I find a demographic imaginary in which gay people were beginning to be conceptualized as a group but without data to illuminate or humanize this minority. Newspaper articles in my analysis of decades of media coverage at the intersection of science and sexuality called attention to what we did not know and were littered with guesses and gaps. LGBTQ was a demographic without a demographer. Invented and misappropriated numbers—such as Kinsey’s 10%, a number that became a popular stand in for “gay” in all kinds of publications and organizations over the coming decades—filled the demand for data and took on mythical characteristics that would shape LGBTQ politics for decades to come. In the 1980s–2000s, expert demographers began to actively study the size and characteristics of the LGBTQ population, frequently overcoming political pushback and resistance from the state to do so. Initially, these counts were conducted through creative uses of existing data (a prime example was the use of the 2000 U.S. decennial Census, the first to ask about unmarried partners, to identify and enumerate same-sex couples and their children). These data established the need (and ability) to study the LGBTQ population to a new audience of demographers. Over the next two decades, demographers and survey methodologists would adapt all kinds of questionnaires and study designs with gay research participants in mind. If the population sciences once ignored the non-heterosexual respondents in their samples (assumed to be outliers or inconsequentially small in number), these fields are now expected to grapple with how explicit consideration of sexual minorities might shift knowledge on the topics they study.

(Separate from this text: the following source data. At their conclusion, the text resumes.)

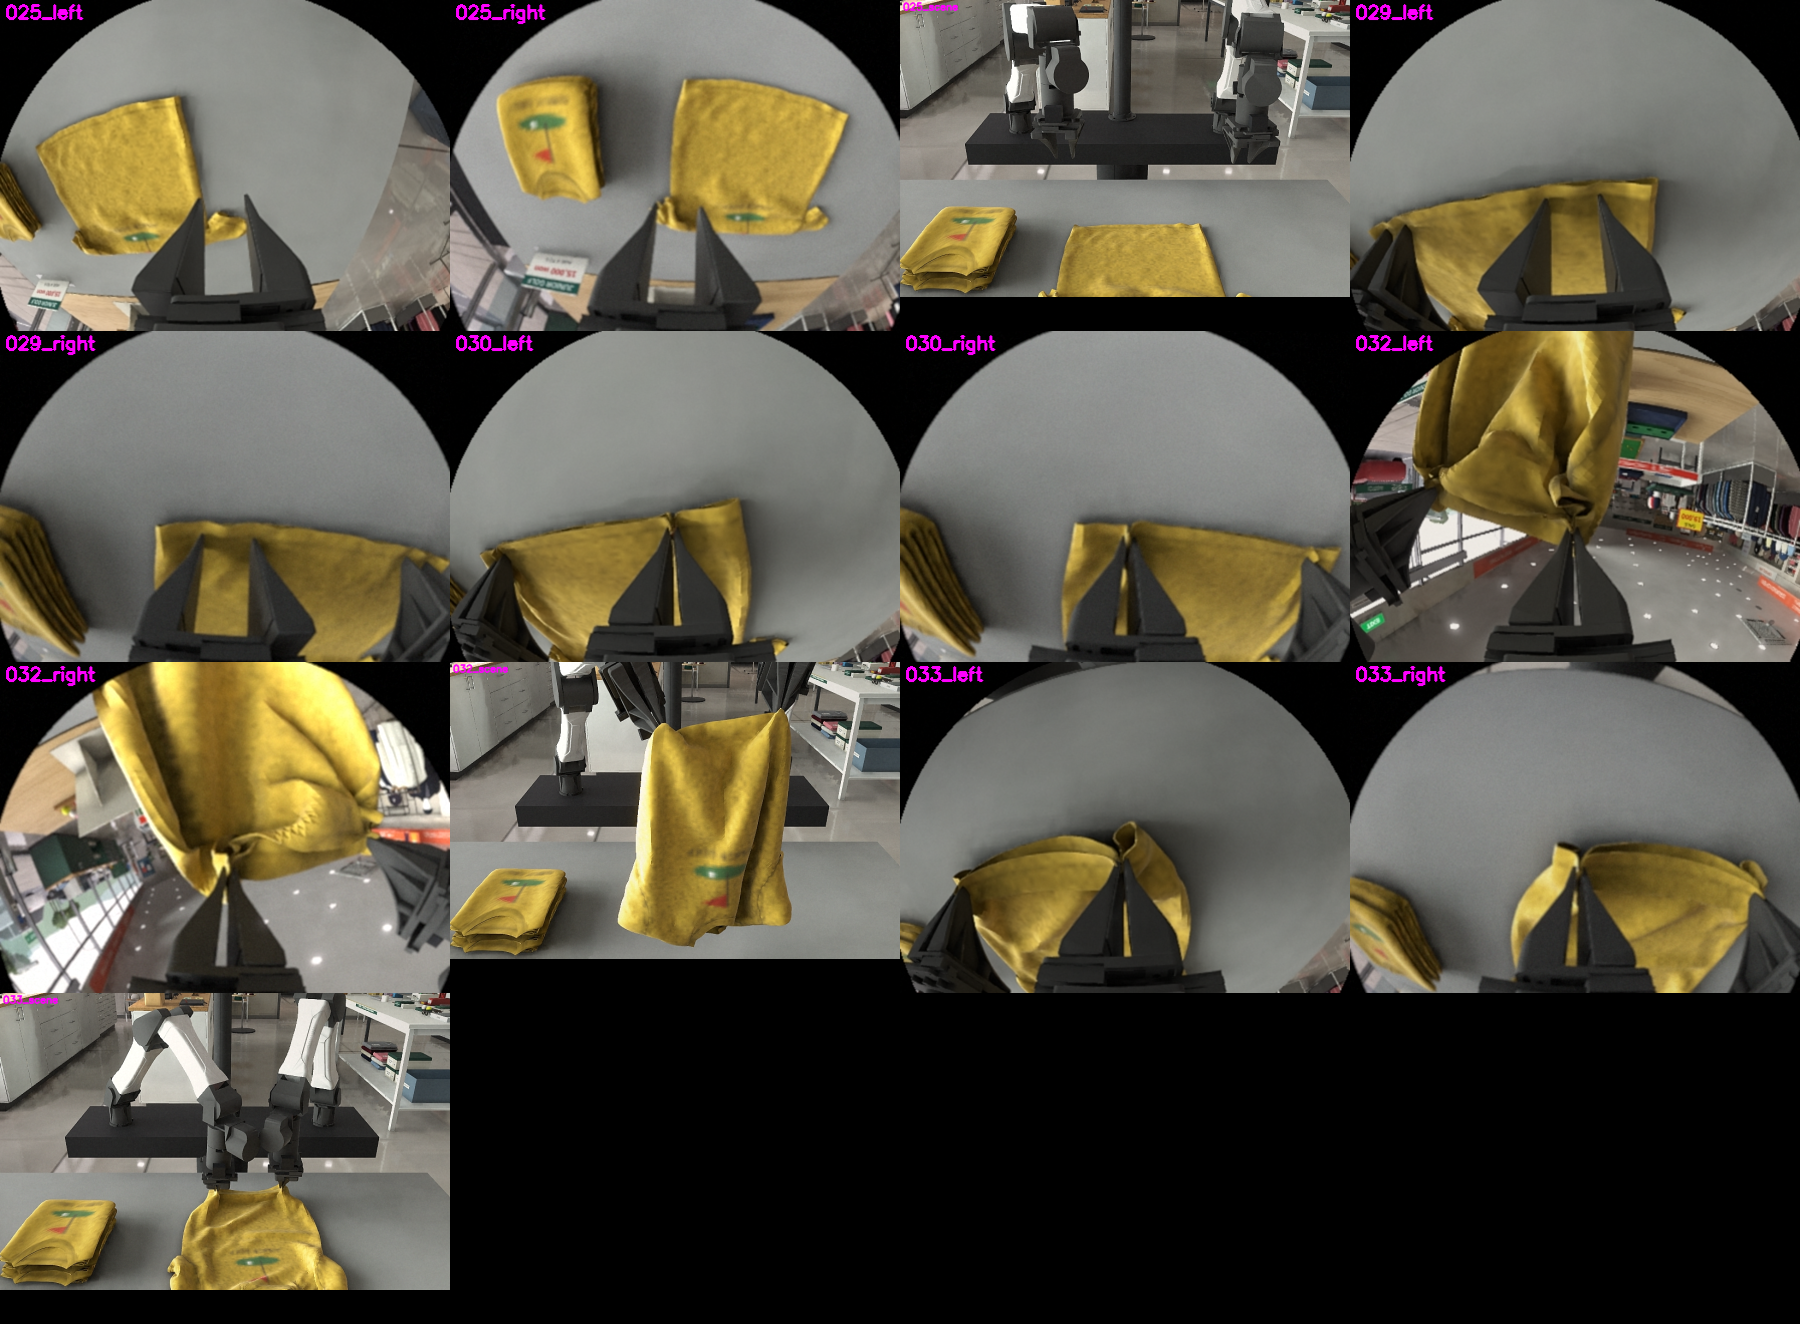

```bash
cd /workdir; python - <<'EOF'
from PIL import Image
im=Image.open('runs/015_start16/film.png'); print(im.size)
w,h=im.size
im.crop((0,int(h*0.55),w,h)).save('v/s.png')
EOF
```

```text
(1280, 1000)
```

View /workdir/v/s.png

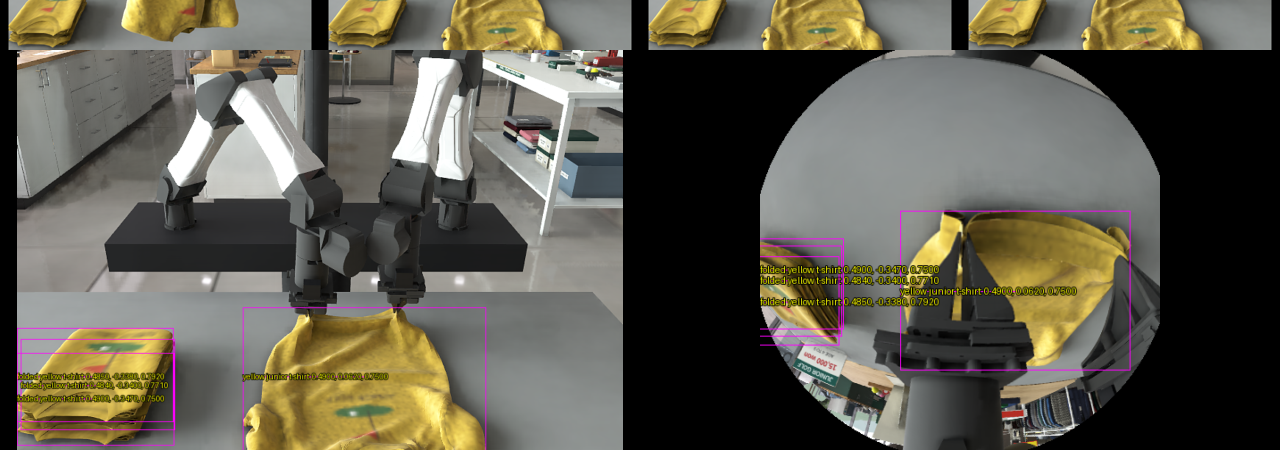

As demographers increasingly attended to measuring the size of the LGBTQ population, their work became an obligatory passage point in public and political discussions of LGTBQ people. My analysis tracks this change through three cases: (1) the use of social demographic expertise in three recent marriage equality cases at the U.S. Supreme Court, (2) discussion of the intersection of science and sexuality in newspaper articles, and (3) the inclusion of SOGI (sexual orientation and gender identity) measures on demographic social surveys. The centrality of demography to political debates about sexuality reshaped public understandings of LGBTQ people. I show how the norms and interests of demographers (standardized closed-ended questions to track variation over time and place, health and risk framings needed in part to secure funding) clashed with the changing politics of parts of the LGBTQ community that increasingly embraced open identities and rejected confining boxes. Demographic knowledge about sexualities in turn helped create and solidify new identities (MSM, non-heterosexual), theories (sexual fluidity), and research agendas (surveilling “at risk” populations, correlating negative outcomes with behavior/identity discordance) that were often at odds with what activists wanted and sociologists of gender and sexuality learned in their research.

My research grapples with a fundamental paradox at the heart of sexual politics: sexuality statistics were demanded from below by the LGBTQ community in efforts to be counted and thus known and incorporated into the body politic, even as this push amplified the power of the new gay science, and especially the disciplinary power of demography over queer lives. To demonstrate the co-production of demographic sexuality knowledge and the sexual minority demographic, I trace the social lives of sexuality statistics. I define the contours and identify the consequences of this specific feedback loop by analyzing the production and circulation of an essential form of demographic sexuality knowledge: population counts. By analyzing survey questionnaires, tracing sexuality knowledge through court cases, and interviewing data stakeholders, I show how the politics of sexuality is shaped by demographic norms and the various kinds of maneuvers demographers make and justify—which ultimately truncates the space of sexuality by putting order to the messiness at the heart of many queer identity projects.